Il principio è semplice: si sostituisce la presa per cottura e pectina con un gelificante che lavora a freddo. I semi di chia, come qui, assorbono fino a dieci volte il loro peso in acqua e formano un gel in poche ore in frigorifero. Basta schiacciare grossolanamente la frutta, aggiungere il chia (da uno a tre cucchiai per 250 g di frutta), un filo di succo di limone e un dolcificante se serve, e lasciar riposare. Nessuna cottura, quindi nessuna perdita di vitamina C né di aromi volatili - e una consistenza che resta decisamente fruttata.

Quale confettura si può fare senza cottura e senza zucchero?

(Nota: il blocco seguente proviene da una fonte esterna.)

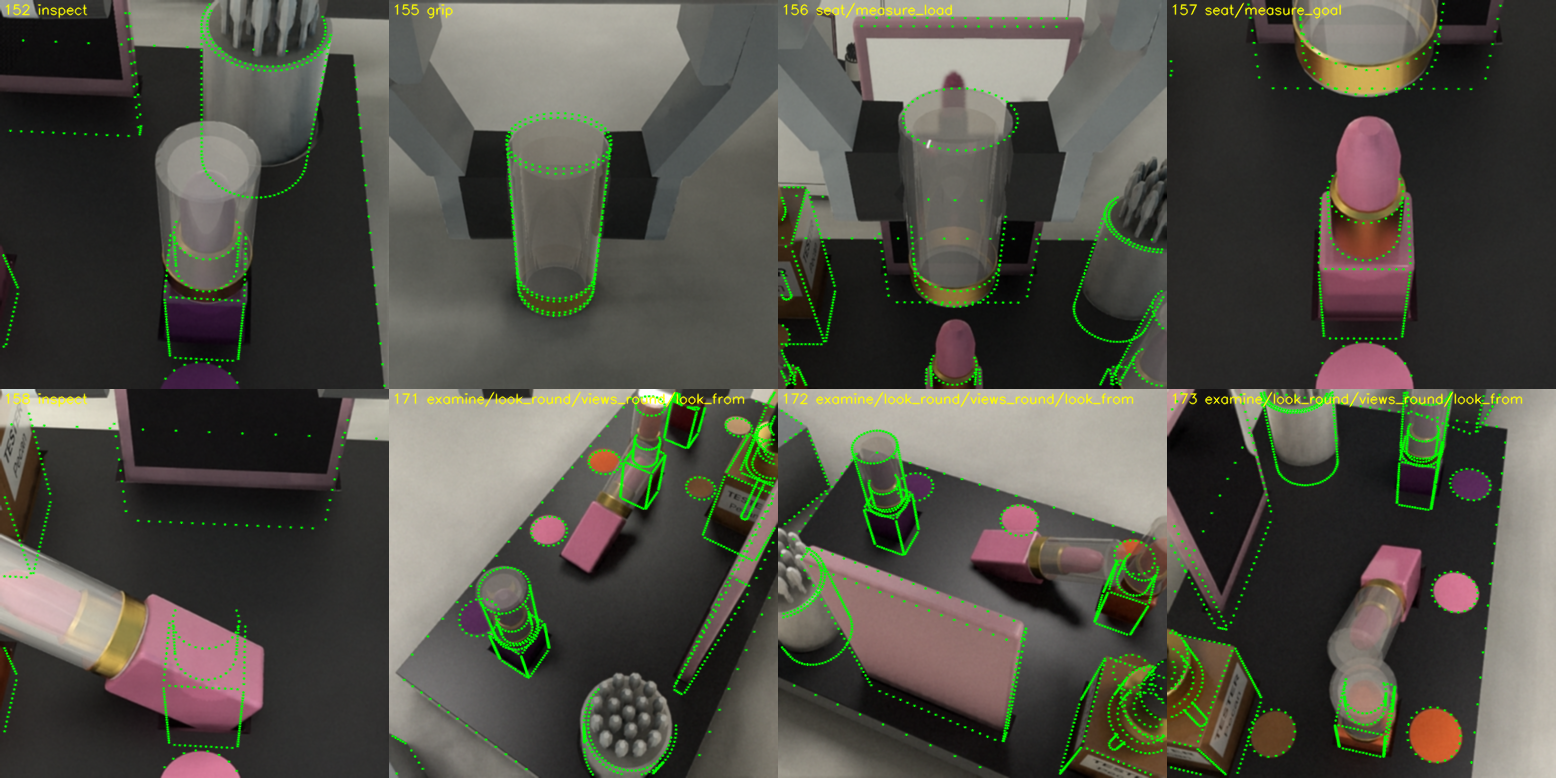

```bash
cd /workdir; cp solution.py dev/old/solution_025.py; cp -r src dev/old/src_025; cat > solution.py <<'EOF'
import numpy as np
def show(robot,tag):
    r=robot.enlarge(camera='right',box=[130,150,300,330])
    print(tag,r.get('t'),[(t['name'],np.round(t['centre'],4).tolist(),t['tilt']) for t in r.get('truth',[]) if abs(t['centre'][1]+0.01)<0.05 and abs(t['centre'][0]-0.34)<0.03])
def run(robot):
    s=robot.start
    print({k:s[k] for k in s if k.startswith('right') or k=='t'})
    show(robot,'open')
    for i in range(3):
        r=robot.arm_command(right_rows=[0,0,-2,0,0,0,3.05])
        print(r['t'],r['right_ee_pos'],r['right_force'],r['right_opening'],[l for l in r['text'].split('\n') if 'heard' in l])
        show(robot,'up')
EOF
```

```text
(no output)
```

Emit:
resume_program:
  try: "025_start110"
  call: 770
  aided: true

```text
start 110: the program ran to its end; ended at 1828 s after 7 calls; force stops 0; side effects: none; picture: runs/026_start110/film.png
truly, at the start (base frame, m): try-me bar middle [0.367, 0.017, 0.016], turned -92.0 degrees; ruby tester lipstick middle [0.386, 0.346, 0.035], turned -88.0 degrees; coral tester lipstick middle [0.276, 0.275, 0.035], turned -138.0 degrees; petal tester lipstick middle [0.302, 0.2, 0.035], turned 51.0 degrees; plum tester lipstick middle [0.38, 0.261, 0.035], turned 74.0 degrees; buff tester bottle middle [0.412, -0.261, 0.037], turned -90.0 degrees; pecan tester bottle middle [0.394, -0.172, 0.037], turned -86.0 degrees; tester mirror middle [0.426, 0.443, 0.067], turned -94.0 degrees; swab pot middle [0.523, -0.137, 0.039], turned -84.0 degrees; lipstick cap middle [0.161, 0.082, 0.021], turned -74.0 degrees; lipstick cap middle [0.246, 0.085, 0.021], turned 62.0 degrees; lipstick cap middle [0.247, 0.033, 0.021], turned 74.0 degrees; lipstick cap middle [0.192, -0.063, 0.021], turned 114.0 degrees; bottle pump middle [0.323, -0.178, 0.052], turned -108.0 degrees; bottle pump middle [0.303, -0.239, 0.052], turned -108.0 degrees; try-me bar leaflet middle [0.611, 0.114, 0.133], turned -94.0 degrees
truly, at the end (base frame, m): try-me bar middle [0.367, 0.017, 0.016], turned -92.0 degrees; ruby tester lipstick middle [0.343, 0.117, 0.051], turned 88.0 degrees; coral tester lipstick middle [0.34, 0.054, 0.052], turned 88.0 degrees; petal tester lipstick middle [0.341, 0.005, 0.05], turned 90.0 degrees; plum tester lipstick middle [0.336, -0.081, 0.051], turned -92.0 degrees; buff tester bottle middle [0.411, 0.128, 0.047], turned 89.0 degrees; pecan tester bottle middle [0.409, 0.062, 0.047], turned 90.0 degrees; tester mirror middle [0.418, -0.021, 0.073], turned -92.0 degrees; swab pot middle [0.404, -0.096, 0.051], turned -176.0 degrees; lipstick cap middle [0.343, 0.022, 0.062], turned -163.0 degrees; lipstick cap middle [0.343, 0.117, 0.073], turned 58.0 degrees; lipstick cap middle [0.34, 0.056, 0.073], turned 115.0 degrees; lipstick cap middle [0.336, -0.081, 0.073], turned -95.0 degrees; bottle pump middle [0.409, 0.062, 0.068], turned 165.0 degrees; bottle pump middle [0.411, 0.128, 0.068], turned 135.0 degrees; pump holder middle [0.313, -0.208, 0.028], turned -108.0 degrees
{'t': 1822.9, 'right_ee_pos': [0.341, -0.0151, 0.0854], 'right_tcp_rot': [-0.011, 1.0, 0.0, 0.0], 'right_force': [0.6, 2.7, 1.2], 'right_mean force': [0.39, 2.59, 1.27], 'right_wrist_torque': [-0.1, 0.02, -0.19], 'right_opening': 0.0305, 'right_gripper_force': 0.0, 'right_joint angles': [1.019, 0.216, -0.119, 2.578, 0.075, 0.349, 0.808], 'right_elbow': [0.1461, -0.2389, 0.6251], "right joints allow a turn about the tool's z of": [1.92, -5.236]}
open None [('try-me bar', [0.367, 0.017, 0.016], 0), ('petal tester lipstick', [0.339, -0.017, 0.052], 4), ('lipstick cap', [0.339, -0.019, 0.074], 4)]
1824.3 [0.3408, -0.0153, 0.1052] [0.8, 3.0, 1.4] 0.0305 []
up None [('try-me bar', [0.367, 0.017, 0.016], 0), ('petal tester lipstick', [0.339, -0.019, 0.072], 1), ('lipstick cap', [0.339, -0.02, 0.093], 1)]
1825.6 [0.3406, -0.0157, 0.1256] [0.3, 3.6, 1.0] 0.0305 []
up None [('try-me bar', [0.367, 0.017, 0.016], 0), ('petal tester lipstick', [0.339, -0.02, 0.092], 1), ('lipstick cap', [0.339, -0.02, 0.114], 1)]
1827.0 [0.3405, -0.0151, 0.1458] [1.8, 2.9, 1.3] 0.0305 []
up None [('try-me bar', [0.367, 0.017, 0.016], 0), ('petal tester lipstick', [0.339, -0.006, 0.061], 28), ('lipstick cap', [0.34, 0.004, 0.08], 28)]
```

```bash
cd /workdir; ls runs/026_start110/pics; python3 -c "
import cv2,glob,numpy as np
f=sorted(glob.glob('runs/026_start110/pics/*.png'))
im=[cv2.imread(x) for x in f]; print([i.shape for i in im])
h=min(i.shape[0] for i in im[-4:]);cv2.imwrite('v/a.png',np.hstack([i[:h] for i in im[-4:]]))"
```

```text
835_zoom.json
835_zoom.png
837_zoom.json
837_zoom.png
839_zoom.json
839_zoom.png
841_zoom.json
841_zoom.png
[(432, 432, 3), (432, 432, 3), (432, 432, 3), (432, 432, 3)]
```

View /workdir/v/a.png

Quasi tutte, a patto di scegliere frutti abbastanza succosi e profumati. I frutti rossi e blu - mirtilli, fragole, lamponi, more - sono i più facili: si schiacciano bene e la loro acidità naturale compensa l'assenza di zucchero. Anche mango, pesca e albicocca maturi funzionano molto bene. Senza alcun dolcificante il risultato sarà più acidulo e si conserverà meno a lungo: contate cinque-sette giorni in frigorifero invece di diversi mesi per una confettura classica. Qui lo zucchero non è più un conservante ma un semplice aggiustamento di gusto.

La confettura senza zucchero si conserva?

Molto meno a lungo di una confettura tradizionale, ed è normale: in una confettura classica è la concentrazione di zucchero - spesso il 60 % o più - a bloccare lo sviluppo microbico, non solo la cottura. Una confettura cruda al chia si conserva cinque-sette giorni in frigorifero, in un barattolo pulito e ben chiuso. Per andare oltre, congelatela in piccole porzioni: si conserva allora diversi mesi e si scongela in frigorifero senza perdere consistenza.

Bisogna mettere in ammollo i semi di chia?

Per una confettura o un budino sì: è proprio questo l'interesse, perché è il rigonfiamento a creare la consistenza. Contate quattro ore minimo, idealmente una notte, in un liquido (succo di frutta, bevanda vegetale o il succo rilasciato dalla frutta, come qui). Cosparsi così come sono su un'insalata o in uno yogurt, non pongono problemi particolari: il loro involucro si riempie d'acqua al contatto con alimenti umidi. Da evitare invece è ingerire una grande quantità di chia secco con poco liquido: si gonfiano allora nel tubo digerente.